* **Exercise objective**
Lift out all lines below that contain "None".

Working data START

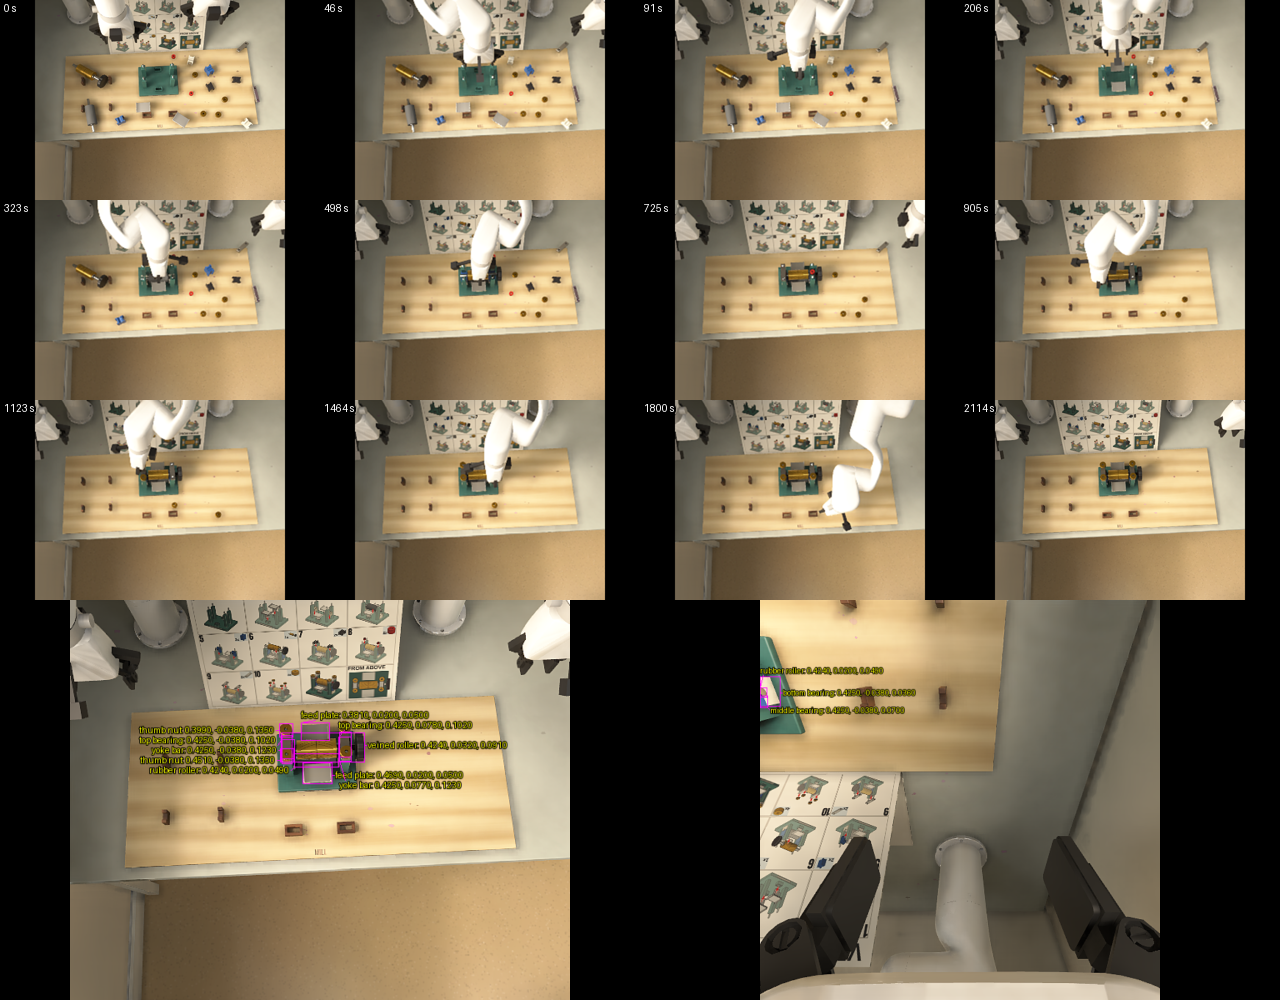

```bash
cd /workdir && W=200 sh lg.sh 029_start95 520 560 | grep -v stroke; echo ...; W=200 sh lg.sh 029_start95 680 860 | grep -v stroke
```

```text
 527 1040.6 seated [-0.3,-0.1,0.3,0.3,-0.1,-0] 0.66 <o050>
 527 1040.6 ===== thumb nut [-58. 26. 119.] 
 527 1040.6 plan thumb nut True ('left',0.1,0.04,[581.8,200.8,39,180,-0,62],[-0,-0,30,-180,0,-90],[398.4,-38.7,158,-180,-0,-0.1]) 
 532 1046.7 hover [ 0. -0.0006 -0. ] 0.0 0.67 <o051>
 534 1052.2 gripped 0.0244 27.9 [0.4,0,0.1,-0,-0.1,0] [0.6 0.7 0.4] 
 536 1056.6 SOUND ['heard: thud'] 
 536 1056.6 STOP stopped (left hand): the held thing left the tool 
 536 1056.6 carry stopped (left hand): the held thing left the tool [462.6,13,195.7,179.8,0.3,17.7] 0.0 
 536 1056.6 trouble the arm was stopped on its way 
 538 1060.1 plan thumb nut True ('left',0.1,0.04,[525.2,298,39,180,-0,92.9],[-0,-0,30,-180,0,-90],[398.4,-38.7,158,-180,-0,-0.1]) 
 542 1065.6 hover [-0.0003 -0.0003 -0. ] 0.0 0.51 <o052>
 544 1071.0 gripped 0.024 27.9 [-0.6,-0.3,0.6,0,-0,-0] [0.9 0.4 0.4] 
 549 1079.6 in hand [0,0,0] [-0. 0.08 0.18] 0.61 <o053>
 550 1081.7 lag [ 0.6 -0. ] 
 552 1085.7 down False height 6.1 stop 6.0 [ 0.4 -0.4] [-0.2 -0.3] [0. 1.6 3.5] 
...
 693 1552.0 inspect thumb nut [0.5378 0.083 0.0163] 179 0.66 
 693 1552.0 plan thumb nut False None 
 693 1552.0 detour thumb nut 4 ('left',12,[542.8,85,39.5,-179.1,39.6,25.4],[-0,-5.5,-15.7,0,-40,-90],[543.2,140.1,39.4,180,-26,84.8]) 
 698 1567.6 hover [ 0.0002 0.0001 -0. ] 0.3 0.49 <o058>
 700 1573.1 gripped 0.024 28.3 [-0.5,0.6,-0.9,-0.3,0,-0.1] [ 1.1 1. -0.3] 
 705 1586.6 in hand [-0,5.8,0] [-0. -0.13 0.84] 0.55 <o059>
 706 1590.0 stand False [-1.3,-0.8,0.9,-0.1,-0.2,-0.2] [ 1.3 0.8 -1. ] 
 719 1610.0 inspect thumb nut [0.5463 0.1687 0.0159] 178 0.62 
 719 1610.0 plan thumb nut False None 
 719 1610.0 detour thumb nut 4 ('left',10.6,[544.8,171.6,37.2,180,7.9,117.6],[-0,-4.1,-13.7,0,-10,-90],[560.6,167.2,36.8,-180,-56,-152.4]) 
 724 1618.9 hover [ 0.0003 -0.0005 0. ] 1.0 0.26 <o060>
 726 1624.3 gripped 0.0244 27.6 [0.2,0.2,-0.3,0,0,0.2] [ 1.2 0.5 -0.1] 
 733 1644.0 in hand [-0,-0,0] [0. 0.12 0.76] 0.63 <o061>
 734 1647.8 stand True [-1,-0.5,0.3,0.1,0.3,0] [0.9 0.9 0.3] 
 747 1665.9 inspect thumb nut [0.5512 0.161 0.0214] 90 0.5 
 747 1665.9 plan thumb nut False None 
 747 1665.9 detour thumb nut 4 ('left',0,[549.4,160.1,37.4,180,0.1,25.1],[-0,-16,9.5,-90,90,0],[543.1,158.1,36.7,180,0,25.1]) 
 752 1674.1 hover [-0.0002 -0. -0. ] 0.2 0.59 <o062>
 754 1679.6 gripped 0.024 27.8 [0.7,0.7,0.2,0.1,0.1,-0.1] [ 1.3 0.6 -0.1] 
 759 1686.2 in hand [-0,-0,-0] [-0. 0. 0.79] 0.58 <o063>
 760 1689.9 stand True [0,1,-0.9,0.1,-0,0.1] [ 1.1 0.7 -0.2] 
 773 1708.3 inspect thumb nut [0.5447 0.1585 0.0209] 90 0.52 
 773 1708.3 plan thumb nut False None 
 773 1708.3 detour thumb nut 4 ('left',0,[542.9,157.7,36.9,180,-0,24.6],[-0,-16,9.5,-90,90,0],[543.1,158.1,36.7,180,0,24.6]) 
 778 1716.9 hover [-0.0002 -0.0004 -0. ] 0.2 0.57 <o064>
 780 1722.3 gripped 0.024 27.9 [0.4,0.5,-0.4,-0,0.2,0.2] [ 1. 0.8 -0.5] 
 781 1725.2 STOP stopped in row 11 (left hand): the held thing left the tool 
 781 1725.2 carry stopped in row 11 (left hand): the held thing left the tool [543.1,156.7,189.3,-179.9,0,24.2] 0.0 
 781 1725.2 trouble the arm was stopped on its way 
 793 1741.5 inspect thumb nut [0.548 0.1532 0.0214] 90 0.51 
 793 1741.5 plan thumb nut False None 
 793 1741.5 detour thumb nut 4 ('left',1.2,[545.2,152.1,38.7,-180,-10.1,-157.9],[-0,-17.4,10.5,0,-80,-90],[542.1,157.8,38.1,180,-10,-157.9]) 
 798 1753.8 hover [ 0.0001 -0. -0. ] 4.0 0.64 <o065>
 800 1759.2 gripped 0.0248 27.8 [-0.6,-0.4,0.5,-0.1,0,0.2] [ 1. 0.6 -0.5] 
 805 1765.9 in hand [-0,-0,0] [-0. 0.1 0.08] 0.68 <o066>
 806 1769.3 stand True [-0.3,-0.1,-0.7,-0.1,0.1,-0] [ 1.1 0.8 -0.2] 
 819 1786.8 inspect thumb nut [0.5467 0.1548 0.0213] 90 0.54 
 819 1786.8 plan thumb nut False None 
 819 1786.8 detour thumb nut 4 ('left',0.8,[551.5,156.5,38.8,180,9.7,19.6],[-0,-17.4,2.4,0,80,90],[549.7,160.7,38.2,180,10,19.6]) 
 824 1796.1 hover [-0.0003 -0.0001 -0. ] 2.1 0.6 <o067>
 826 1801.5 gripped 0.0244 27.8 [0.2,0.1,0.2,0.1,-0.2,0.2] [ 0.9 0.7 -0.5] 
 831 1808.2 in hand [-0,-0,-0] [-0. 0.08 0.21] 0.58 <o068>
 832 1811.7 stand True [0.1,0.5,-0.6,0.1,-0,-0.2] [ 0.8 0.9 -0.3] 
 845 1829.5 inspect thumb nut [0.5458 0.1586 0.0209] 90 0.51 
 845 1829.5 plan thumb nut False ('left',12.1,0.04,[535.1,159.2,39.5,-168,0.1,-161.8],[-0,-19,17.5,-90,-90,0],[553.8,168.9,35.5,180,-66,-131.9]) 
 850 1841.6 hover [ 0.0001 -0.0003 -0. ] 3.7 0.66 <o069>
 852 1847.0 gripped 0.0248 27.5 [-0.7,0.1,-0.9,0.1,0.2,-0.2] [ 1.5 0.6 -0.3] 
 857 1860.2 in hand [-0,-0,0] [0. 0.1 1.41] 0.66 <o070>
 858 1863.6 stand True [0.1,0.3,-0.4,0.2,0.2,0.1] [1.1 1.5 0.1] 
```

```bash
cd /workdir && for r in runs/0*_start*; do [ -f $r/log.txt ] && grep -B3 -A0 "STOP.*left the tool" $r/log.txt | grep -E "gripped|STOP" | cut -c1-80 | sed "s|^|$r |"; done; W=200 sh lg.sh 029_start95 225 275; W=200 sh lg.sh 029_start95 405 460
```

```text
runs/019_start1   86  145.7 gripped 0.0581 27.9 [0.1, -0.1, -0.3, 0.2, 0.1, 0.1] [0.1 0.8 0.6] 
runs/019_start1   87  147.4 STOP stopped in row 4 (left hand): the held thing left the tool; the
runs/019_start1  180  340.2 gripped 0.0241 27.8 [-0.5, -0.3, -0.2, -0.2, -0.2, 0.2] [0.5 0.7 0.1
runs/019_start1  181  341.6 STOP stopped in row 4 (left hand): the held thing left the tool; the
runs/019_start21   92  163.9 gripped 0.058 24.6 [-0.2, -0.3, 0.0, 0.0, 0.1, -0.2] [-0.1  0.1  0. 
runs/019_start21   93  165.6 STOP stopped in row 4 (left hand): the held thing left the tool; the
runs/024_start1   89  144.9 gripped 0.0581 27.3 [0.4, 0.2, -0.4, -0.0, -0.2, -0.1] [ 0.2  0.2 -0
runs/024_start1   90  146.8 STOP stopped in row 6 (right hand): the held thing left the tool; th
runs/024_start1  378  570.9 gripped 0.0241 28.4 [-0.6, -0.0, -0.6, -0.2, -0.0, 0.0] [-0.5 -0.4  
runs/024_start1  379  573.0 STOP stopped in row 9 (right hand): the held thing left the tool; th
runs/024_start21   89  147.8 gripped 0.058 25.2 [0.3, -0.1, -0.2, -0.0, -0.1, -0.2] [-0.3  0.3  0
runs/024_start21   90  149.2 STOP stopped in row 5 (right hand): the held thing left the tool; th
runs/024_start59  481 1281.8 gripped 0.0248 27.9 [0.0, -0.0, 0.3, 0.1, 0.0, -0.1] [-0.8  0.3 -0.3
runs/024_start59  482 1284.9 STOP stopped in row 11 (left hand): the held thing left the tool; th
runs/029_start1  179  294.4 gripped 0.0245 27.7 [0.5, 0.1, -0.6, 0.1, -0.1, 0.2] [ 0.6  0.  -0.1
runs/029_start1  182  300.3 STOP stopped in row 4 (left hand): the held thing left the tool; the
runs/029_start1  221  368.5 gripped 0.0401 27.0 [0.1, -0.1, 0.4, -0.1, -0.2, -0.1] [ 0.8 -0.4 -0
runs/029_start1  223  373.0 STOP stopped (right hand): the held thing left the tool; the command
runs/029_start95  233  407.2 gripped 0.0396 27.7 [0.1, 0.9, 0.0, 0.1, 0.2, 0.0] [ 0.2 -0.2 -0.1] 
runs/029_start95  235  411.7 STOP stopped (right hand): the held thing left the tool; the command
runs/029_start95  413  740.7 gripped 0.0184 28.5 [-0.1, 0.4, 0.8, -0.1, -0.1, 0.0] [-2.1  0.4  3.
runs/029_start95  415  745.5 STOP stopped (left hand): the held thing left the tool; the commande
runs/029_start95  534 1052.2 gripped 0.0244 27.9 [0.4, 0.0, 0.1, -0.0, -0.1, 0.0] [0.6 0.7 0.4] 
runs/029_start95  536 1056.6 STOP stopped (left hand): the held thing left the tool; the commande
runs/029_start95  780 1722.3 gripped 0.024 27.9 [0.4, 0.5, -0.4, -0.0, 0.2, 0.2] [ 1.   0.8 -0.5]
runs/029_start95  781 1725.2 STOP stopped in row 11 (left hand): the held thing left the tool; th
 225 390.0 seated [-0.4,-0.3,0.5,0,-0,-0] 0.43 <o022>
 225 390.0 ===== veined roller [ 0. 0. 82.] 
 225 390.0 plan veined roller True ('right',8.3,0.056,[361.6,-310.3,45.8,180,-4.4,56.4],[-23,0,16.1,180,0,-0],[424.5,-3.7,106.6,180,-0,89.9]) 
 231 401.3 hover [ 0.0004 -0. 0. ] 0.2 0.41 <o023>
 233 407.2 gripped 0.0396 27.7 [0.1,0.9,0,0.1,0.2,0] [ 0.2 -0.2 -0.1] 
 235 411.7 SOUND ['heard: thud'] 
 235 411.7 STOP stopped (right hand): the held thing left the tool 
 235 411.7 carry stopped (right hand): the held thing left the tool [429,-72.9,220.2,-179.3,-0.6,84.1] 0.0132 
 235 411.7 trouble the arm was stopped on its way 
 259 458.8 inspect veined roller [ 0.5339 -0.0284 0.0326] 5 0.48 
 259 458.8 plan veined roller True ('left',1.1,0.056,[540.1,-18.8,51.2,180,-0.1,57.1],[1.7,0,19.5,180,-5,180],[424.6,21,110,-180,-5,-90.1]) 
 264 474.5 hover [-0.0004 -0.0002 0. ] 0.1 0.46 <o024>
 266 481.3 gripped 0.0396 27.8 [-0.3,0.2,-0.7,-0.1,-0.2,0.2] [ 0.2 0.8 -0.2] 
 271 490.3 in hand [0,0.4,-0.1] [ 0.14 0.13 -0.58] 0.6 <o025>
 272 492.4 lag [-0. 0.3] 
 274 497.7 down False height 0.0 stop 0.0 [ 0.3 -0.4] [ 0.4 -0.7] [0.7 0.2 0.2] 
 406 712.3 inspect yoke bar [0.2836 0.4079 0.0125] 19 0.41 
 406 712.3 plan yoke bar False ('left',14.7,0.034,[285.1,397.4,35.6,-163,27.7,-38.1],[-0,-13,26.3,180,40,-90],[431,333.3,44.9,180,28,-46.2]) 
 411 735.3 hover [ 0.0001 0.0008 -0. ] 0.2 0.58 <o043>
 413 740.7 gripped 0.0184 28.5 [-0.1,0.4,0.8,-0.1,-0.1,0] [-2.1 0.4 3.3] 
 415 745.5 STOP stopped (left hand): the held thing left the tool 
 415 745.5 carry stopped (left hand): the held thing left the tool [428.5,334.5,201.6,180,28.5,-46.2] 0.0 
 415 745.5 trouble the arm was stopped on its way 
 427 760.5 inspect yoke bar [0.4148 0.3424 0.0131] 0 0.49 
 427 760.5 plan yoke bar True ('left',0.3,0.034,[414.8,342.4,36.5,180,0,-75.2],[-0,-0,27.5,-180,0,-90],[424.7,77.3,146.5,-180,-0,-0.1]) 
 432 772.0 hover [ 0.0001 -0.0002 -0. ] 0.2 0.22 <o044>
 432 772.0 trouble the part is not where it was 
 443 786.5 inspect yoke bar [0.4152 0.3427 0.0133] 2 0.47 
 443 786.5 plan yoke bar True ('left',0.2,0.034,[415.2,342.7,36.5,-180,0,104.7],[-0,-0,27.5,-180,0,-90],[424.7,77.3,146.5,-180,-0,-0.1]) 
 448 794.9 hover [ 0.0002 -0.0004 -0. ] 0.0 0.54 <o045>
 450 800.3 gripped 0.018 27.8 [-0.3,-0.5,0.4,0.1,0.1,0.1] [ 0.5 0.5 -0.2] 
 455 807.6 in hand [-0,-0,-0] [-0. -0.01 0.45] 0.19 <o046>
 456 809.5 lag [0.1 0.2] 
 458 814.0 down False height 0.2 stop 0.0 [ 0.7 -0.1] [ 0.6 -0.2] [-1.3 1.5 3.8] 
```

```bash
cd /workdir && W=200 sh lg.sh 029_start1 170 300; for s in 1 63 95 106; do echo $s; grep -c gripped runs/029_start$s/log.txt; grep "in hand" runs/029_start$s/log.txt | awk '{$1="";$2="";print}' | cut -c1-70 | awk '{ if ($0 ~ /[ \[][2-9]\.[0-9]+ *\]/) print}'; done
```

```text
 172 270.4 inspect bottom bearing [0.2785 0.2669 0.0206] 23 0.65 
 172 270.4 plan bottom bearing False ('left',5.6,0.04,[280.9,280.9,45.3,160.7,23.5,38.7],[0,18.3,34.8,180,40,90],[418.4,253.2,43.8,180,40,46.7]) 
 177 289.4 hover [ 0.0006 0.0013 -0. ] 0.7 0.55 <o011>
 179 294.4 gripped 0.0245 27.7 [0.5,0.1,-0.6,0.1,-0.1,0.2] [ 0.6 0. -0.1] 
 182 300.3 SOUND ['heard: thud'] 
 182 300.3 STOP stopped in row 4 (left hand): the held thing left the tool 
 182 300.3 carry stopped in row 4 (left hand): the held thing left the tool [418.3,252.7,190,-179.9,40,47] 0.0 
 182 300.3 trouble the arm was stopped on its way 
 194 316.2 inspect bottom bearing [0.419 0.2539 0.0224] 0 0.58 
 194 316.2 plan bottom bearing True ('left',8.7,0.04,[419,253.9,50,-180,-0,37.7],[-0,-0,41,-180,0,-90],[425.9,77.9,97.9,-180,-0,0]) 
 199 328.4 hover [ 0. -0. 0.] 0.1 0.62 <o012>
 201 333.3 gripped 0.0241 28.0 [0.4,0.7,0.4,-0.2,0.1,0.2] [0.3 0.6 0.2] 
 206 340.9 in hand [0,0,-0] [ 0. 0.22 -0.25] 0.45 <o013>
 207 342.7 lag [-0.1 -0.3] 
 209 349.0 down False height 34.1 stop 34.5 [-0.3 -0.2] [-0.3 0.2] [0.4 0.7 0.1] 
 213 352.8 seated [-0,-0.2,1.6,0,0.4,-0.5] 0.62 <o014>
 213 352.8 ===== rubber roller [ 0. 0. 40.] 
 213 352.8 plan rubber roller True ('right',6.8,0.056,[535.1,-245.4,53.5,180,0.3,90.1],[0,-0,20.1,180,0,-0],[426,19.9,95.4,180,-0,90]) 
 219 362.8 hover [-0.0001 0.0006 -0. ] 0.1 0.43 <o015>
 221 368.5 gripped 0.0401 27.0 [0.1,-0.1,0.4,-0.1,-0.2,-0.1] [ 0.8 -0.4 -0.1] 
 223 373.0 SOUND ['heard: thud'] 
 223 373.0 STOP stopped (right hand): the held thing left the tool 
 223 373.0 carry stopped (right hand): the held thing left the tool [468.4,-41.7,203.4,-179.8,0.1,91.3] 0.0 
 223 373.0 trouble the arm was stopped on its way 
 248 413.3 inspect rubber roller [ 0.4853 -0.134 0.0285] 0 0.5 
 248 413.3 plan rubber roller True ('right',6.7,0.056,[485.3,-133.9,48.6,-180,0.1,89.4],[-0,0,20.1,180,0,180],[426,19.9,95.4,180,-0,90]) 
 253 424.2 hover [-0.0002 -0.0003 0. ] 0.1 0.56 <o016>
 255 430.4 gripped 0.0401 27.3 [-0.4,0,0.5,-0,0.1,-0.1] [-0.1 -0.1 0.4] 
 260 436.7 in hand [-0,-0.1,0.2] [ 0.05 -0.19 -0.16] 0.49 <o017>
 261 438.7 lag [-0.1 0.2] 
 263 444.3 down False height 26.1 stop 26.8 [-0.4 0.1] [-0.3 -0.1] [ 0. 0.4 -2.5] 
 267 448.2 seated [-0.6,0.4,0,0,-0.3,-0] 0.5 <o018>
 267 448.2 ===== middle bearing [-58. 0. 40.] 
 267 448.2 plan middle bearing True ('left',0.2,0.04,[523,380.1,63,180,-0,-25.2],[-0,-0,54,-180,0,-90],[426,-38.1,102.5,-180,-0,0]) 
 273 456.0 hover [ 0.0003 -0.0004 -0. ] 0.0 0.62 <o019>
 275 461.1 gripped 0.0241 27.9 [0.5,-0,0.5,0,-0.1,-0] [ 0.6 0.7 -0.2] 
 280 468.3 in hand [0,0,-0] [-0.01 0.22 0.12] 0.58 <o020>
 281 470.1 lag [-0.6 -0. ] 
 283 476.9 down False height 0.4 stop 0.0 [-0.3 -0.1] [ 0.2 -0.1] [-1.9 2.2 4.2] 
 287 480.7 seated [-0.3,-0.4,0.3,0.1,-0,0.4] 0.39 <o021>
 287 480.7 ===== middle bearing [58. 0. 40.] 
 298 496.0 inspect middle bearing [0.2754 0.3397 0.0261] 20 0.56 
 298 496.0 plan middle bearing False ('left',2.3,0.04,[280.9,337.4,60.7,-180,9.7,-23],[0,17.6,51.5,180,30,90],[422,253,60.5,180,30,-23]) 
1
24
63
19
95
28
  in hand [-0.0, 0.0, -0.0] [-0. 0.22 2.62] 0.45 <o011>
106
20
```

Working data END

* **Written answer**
 693 1552.0 plan thumb nut False None 
 719 1610.0 plan thumb nut False None 
 747 1665.9 plan thumb nut False None 
 773 1708.3 plan thumb nut False None 
 793 1741.5 plan thumb nut False None 
 819 1786.8 plan thumb nut False None 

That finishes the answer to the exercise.